On Monday I met the creative team as they put the finishing touches to an extraordinary entertainment which can’t really be called a play in the conventional sense.
“Multi-media site specific performance,” they’re calling it, which allows for the archive photographs, animation and film footage integral to the piece, and also for the wonderfully evocative setting.
Here in the Mining Institute, where you are free to visit Monday to Friday, 10am to 5pm, you get a sense of coal as black gold.
Here amid palatial splendour - all stained glass, wood panels, gilt-framed portraits of substantial men and countless priceless, leather-bound bibles of the mining industry – you see that not everyone who made a living from coal needed a dip in a tin bath at the end of a shift.
Gut is the work of professionals and aspiring professionals, of established actors and very recent graduates of Northumbria University who sit on the threshold of the world of work.
But it was first conceived, said playwright Peter Dillon, at the turn of the millennium as a conventional play for the theatre.
“Then the opportunity came to fit in with the Festival of the North East which seemed to be about the same sort of concerns that are expressed in the play.
“Doing it here meant there had to be a major adaptation of the play to make it specific to this site.
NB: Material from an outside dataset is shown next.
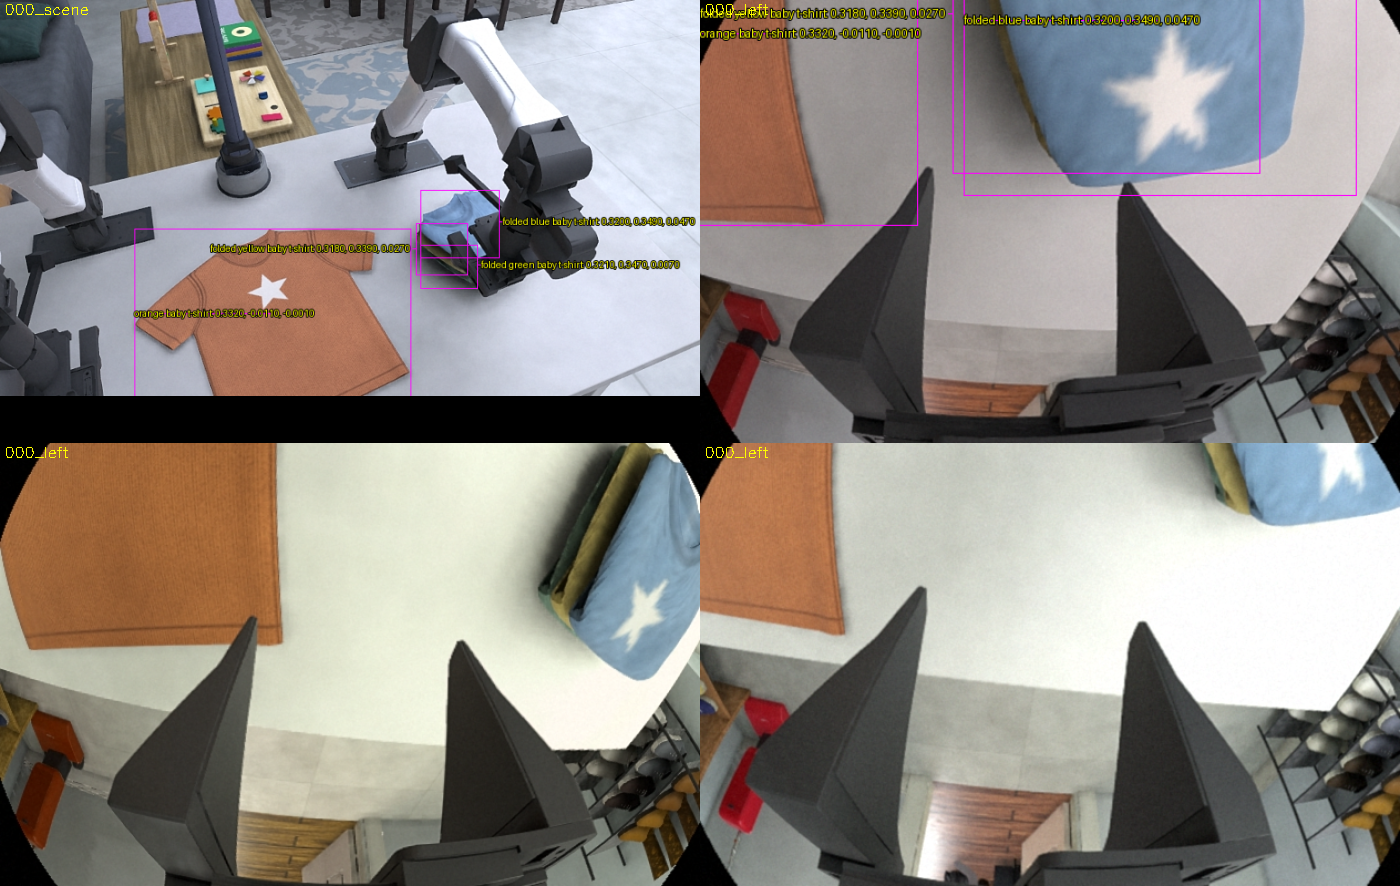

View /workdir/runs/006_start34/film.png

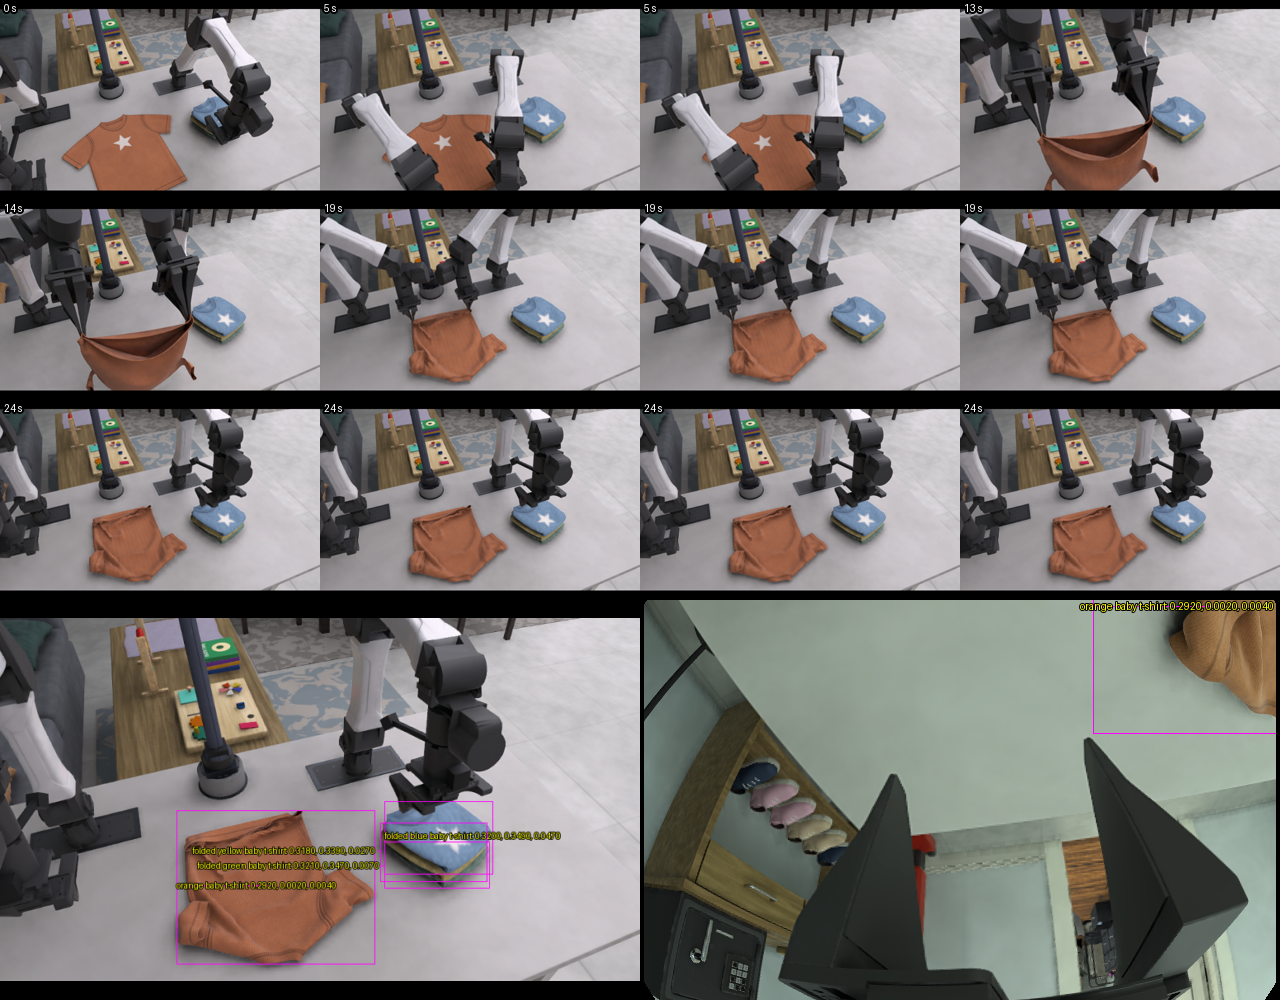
It meant quite a big somersault.
“What it is about remains, but it has gained a more contemporary feel with regard to what’s going on in the city in relation to austerity and the cuts.”
Peter said the seed of the play was sown during Tony Blair’s time as Prime Minister, “when the divide between rich and poor became greater than ever.
“It was all to do with the idea of bankers running amok and self-centred entrepreneurs exploiting the public purse.”
Not a heck of a lot seems to have changed since then, he suggested, and the idea of a gated city for the rich – already a reality in some parts of the world: South America, South Africa, India – raised interesting questions.
Lined up against the big man with his money is a little man who has little, a sewerage worker called Charlie Butts.
He is, said Peter, “someone who’s not entirely disenfranchised but at the very bottom of the pile.
“He takes it upon himself, as a recently bereaved person who couldn’t save his wife from illness, to save his city from destruction.”
Peter then said “the real spark” for Guts came when he was walking on Newcastle’s Mosley Street once, some years ago, and witnessed “this amazing outburst – just this column of water bursting through the pavement from the sewer.
“This gave me the idea of a kind of natural force which is going to sweep aside anything in its way ... which is where Charlie comes from.”
Actor Tony Neilson, making whoopee in his Ghostbusters-type costume, plays Charlie, while fellow professional Alex Elliott is cast as Carlisle.
Director Fiona MacPherson said Guts was about making people think about what sort of city they wanted.
“Grainger and Dobson loved this city and gave us Grey Street and so did T Dan Smith although he gave us Swan House roundabout and the Central Motorway.
“But the play aims to make you think about how you balance the need to develop a city and maintain and preserve the things that you love about it.”
Both Peter and Fiona lecture at Northumbria University, in media production and performing arts respectively, and are keen to express the educational value of Guts.
“This can be a platform from which the young people can get into professional work,” said Fiona.
As well as performing arts students, students of fine art and the built environment have also had a hand in making Guts, as has designer and university staff member Keith McIntyre whose fabulous animations will grace the production.
Many challenges confront the young cast – Charlie Martin, Tom Mclean, Erin Connor, Jamie Tansley, Sean Winnie and Stevie Devlin – and also assistant director Naomi Roxby Wardle.
For one thing, this is a promenade performance where the audience is not always seated but often on the move.
Alex Elliott had some advice: “For me the key is not to be intimidated by either the space or the fact the audience can be unpredictable.
“In theatre that gives you opportunities. It requires a lot of attention and care but I think it’s also really exciting. I’ve probably done more work in non-theatrical spaces over the last 10 years than in theatres.”
His younger colleagues seemed undaunted.
“This was our first opportunity to work with professionals. It’s not something you say no to,” said Erin.
Naomi added: “Having a degree is not really enough these days. You need something else to show you have some experience of work.”
For Jamie nerves were not going to be a problem. “It’s exhilarating,” he said.
“To see all that work come together is going to be really exciting, something we’re really proud of.”
For Tom, who graduated a year ago, it’s a chance to put aside for a while the novel he has been writing.
Guts is being performed at the Mining Institute from tonight until Saturday and then on June 24, 25 and 27-9 at 7pm with 2pm performances on June 22 and 27. For tickets tel. 0191 233 2459 or 0191 227 3620 or go to www.northumbria.ac.uk/guts
There is an exhibition, The Art of Mining, at the Mining Institute until June 28. It is open 2-5pm weekdays and features work by Bill Hindmarsh, Tom Lamb, Terry Parks, Derek Slater and Rick Smith. Admission is free.